New adverts have focussed on the idea of ‘belonging’ and highlight aspects like emotional and physical support for new recruits. All the adverts are voiced by serving soldiers, with questions like…

  • What if I get emotional?
  • Can I practice my faith?
  • Can I be gay in the army?
  • Will I be listened to?
  • Do I have to be a superhero to join the army?

It hasn’t been entirely favourably received. A former commander of forces in Afghanistan said it was neglecting the main group of people who might be interested in joining the army. He claimed they aren’t worrying about whether they are going to be listened to or if there’s an emotional issue. They are worried about how they will face combat. In fact, they’ll be attracted by images of combat because that’s why people join in the first place.

I have no idea whether he’s right. He’d know more than me. But I found myself thinking about those ads, especially that last question, as I approached today’s reading from Hebrews.

For several months we’ve been considering different seasons or phases in the life of faith, and each phase has been linked with one of the words on the screen. A couple of weeks ago we started on a new word… When.

There are times when the life of faith is hard, when keeping on believing can be a struggle.

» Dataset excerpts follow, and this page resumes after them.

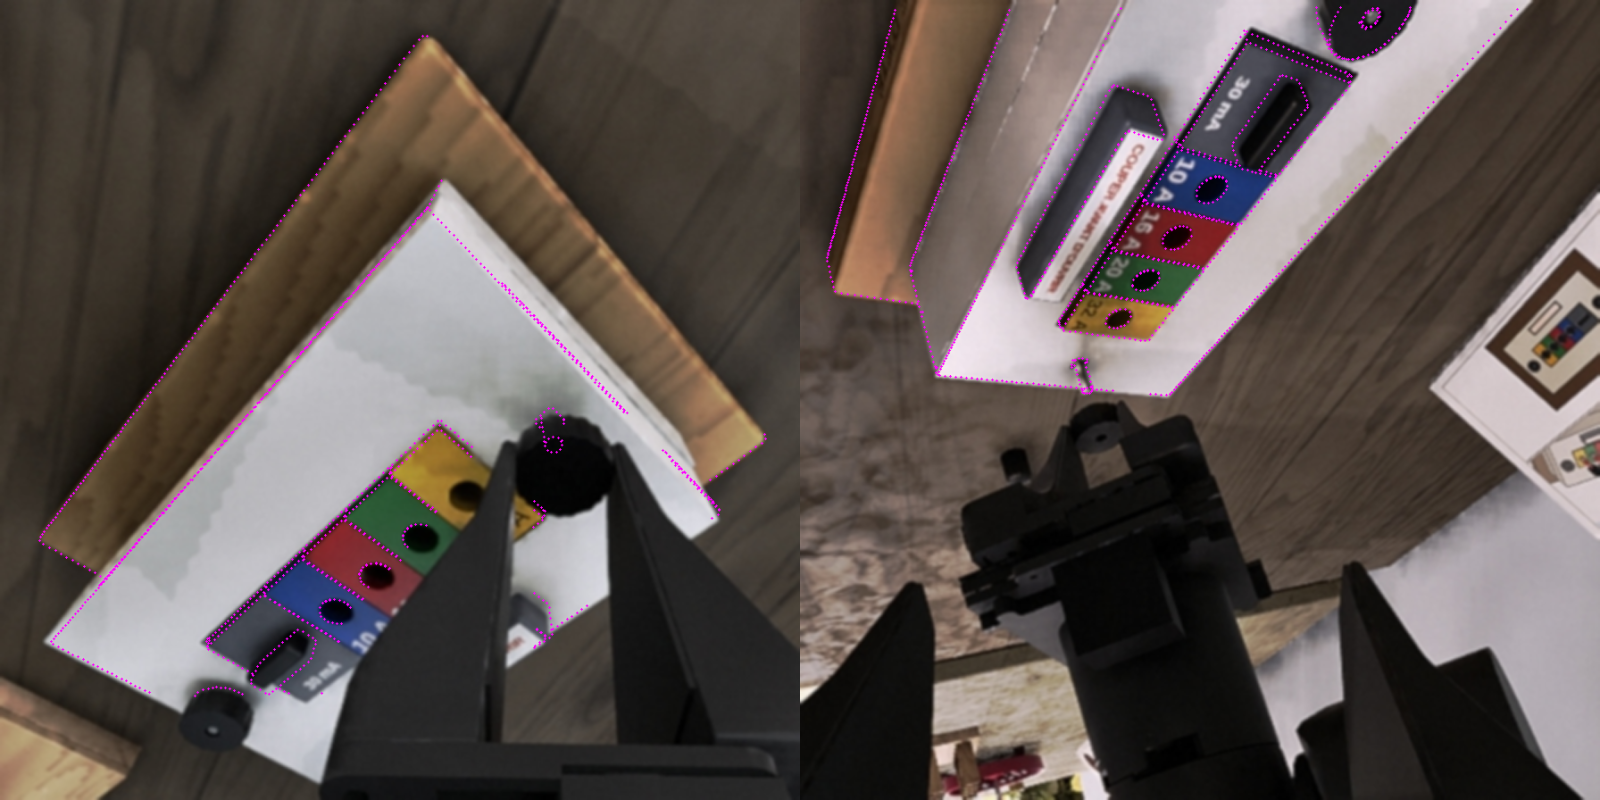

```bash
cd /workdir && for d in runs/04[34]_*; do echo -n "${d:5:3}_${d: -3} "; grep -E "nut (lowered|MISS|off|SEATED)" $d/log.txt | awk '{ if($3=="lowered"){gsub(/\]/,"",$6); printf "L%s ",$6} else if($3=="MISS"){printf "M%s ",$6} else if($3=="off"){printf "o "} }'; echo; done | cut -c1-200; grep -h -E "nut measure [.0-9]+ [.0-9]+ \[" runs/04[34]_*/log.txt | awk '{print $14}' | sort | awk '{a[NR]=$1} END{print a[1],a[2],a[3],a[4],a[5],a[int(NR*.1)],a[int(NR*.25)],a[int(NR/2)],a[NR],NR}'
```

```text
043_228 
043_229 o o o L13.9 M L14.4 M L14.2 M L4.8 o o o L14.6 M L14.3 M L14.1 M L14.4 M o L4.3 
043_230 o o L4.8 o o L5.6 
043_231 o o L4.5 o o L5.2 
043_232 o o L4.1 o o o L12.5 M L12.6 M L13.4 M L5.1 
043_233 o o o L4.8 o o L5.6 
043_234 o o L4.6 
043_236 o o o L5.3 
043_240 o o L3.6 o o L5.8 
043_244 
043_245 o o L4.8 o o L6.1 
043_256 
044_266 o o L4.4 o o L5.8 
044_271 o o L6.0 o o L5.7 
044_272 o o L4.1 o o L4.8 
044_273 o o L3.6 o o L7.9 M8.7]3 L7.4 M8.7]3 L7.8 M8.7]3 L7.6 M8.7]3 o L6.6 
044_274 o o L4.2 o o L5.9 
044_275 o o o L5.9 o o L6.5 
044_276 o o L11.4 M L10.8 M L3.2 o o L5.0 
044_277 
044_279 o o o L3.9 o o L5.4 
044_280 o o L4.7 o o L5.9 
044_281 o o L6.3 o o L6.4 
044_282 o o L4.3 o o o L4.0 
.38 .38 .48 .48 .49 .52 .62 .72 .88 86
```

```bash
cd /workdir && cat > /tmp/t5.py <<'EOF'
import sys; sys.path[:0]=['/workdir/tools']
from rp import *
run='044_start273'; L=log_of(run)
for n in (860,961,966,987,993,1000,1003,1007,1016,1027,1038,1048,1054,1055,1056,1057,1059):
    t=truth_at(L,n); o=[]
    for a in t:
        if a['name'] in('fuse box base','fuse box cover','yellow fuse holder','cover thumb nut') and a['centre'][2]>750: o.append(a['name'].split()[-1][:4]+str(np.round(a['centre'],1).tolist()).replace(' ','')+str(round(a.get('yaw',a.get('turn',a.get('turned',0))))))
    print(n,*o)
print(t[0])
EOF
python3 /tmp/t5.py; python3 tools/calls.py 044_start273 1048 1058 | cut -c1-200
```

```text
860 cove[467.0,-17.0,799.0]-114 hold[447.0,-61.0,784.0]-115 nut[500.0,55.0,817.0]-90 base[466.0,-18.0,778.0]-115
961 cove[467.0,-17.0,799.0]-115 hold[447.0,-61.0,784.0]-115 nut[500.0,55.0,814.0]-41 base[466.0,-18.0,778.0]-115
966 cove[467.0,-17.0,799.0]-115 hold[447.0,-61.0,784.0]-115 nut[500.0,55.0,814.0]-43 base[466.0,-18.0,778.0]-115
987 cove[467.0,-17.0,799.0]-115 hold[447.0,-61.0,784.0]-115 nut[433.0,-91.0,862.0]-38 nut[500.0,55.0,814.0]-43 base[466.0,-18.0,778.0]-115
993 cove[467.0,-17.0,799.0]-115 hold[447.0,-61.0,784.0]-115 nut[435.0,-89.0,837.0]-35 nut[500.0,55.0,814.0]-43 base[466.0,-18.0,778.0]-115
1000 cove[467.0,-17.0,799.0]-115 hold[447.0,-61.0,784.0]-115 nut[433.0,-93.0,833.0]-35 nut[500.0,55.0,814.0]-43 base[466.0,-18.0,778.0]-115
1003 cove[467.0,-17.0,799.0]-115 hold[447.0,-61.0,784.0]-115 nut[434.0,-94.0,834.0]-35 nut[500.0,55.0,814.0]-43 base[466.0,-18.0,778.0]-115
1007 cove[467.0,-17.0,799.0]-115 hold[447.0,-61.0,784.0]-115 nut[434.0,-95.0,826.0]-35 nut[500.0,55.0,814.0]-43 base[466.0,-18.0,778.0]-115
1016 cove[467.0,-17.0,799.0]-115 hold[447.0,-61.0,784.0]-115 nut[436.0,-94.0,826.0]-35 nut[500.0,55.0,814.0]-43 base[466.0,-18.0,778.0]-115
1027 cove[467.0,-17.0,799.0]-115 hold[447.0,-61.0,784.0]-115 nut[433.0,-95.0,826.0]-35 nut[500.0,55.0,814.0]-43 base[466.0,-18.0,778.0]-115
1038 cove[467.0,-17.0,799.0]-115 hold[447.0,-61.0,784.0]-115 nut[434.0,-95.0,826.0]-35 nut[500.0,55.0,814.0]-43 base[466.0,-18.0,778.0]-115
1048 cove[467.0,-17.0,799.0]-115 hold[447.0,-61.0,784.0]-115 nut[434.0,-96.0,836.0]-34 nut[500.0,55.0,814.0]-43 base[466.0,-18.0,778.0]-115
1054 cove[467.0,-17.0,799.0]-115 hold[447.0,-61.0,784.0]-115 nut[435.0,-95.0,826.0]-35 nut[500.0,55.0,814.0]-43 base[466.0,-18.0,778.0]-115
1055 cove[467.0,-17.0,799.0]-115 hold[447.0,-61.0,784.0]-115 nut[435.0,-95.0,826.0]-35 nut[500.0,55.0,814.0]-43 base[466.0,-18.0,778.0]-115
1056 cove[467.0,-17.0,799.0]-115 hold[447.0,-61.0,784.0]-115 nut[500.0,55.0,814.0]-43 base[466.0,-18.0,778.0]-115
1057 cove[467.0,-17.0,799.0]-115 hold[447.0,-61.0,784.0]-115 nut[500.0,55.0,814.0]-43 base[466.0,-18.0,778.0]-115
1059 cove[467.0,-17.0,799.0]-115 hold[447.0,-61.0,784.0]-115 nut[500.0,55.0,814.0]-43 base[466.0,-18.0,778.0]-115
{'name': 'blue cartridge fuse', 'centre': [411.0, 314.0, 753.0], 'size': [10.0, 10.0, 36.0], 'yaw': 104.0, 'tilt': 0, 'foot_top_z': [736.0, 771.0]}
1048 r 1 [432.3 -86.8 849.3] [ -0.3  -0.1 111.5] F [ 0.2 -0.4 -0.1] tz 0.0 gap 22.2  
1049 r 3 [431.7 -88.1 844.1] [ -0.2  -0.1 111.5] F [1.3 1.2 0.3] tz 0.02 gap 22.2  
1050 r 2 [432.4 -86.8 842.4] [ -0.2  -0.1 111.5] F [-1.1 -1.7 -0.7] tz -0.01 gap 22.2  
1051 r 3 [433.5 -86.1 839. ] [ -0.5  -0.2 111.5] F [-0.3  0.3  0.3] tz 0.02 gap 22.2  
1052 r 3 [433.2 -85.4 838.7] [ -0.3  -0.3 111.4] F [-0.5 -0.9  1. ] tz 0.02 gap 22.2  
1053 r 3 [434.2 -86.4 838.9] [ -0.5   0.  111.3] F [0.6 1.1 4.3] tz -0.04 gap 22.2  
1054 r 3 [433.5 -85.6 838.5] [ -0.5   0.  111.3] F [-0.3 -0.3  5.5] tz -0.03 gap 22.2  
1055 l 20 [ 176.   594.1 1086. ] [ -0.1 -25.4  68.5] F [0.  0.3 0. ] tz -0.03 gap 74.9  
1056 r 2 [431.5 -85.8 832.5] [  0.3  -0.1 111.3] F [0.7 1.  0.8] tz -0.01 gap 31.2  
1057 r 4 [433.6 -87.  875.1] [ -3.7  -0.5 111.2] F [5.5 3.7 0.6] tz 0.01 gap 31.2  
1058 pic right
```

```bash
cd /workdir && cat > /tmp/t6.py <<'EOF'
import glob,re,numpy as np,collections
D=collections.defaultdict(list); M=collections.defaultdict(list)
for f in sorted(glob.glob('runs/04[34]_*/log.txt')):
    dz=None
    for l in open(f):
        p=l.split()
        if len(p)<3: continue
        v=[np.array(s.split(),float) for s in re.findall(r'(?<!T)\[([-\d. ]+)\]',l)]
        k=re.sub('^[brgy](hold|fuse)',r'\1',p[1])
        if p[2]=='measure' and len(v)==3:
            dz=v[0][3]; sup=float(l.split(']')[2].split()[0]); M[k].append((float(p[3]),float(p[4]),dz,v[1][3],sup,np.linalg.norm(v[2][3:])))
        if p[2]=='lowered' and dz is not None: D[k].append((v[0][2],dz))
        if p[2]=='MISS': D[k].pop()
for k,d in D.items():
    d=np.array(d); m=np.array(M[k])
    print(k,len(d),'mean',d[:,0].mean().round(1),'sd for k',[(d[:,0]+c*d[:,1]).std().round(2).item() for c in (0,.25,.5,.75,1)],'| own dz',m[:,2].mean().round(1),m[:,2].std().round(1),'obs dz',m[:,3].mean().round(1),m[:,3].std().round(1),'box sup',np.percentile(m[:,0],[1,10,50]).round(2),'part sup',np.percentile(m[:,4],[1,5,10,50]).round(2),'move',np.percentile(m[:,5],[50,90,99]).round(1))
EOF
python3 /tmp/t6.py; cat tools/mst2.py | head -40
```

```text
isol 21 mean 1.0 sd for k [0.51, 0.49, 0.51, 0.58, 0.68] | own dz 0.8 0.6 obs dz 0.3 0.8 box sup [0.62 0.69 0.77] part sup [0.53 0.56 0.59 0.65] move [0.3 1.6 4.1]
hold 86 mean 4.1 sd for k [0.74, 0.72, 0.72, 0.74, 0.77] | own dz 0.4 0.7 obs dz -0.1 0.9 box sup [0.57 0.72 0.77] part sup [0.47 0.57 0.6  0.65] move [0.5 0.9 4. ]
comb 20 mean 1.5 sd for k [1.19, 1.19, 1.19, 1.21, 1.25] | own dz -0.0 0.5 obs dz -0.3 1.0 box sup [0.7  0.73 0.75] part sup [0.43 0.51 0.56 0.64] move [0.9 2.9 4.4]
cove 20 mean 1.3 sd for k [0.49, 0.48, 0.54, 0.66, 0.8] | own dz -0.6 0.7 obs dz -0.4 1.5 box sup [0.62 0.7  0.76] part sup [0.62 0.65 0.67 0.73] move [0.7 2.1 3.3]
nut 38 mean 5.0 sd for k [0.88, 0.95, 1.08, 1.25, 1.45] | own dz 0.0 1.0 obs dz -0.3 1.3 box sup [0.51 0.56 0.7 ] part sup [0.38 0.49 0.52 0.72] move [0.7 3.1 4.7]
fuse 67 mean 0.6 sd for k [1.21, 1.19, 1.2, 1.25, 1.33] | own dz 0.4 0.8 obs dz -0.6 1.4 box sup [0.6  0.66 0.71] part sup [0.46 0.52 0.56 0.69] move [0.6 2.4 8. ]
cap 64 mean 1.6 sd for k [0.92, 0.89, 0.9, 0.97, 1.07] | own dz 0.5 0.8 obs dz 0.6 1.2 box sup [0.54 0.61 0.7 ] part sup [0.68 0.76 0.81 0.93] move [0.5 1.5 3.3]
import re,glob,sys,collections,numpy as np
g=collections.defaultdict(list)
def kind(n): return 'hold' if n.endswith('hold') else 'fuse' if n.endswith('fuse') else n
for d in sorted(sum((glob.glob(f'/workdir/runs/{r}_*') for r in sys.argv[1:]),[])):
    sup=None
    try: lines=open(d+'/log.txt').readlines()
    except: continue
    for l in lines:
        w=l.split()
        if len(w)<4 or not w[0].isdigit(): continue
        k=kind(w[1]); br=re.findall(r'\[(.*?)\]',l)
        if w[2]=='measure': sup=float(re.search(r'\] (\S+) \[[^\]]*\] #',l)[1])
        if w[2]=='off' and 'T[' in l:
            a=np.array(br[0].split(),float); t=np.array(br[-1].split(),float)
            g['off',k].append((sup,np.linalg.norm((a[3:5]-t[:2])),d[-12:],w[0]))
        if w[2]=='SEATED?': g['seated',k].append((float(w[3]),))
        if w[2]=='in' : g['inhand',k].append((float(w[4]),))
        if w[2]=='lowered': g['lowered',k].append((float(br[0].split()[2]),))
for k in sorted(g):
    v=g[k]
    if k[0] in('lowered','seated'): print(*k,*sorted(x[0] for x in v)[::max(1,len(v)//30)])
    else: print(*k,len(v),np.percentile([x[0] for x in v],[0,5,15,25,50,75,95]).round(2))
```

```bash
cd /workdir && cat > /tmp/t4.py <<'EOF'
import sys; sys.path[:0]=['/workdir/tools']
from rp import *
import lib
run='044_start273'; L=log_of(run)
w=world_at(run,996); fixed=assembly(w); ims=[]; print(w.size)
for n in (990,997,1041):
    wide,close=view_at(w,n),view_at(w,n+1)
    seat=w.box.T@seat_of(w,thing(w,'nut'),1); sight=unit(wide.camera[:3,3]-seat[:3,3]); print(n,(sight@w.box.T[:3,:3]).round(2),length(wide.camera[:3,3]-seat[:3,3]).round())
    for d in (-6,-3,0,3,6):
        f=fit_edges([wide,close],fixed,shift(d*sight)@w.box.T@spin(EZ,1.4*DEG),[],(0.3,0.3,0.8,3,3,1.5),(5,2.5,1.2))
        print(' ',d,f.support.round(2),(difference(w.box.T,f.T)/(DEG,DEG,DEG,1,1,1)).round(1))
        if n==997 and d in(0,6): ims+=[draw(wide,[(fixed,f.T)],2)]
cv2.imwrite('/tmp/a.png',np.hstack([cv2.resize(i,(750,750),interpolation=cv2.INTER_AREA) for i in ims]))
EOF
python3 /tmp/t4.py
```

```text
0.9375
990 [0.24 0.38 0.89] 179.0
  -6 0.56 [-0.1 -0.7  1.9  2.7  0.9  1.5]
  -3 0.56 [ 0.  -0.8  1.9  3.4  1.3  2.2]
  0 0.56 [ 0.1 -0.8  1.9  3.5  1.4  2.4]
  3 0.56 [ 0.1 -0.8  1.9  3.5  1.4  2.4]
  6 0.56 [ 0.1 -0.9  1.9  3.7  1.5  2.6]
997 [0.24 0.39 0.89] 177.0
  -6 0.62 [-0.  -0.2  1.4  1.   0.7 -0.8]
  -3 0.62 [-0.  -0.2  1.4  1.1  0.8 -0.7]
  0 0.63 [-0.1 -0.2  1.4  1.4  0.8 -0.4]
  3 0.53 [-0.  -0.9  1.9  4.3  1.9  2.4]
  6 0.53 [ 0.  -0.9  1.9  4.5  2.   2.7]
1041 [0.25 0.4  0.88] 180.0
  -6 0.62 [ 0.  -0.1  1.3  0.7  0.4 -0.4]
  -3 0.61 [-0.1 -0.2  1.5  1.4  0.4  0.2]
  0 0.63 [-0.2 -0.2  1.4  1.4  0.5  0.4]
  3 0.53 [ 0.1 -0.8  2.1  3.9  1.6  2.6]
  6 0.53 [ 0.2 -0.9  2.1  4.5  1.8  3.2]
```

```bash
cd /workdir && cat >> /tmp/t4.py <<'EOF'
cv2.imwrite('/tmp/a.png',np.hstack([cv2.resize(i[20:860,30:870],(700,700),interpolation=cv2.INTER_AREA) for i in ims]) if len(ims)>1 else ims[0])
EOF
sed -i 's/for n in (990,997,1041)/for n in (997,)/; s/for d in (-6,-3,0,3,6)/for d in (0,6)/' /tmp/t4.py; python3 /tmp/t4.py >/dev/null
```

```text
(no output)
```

You may be blessed with seasons of closeness, wonder and thankfulness, as we talked about in the first three words. There may also be times when that closeness makes you aware of your own need to change, your own need for help and hopefully it fills you with compassion for others, like the second three words.


When is more about those times when things aren’t neatly resolved. When, in fact nothing seems to happen. If anything things get worse rather than better.

They don’t get healed.

That relationship doesn’t improve.

Those times when God seems absent, or your prayers don’t seem to get past the ceiling, if you can pray at all. Those times when, if anything, believing and being faithful makes things harder rather than easier.

Those are times when church might feel difficult. When you find yourself wondering ‘do I really belong here?’ You might wonder if you have to be some kind of superhero to live the life of faith.

In one sense you might think a passage about people like Abraham, Moses, Gideon, Samson, David and the like suggests the answer would be yes.

But the point of the passage we shared together is the opposite. It’s there to tell those in the season of When that yes, you do belong.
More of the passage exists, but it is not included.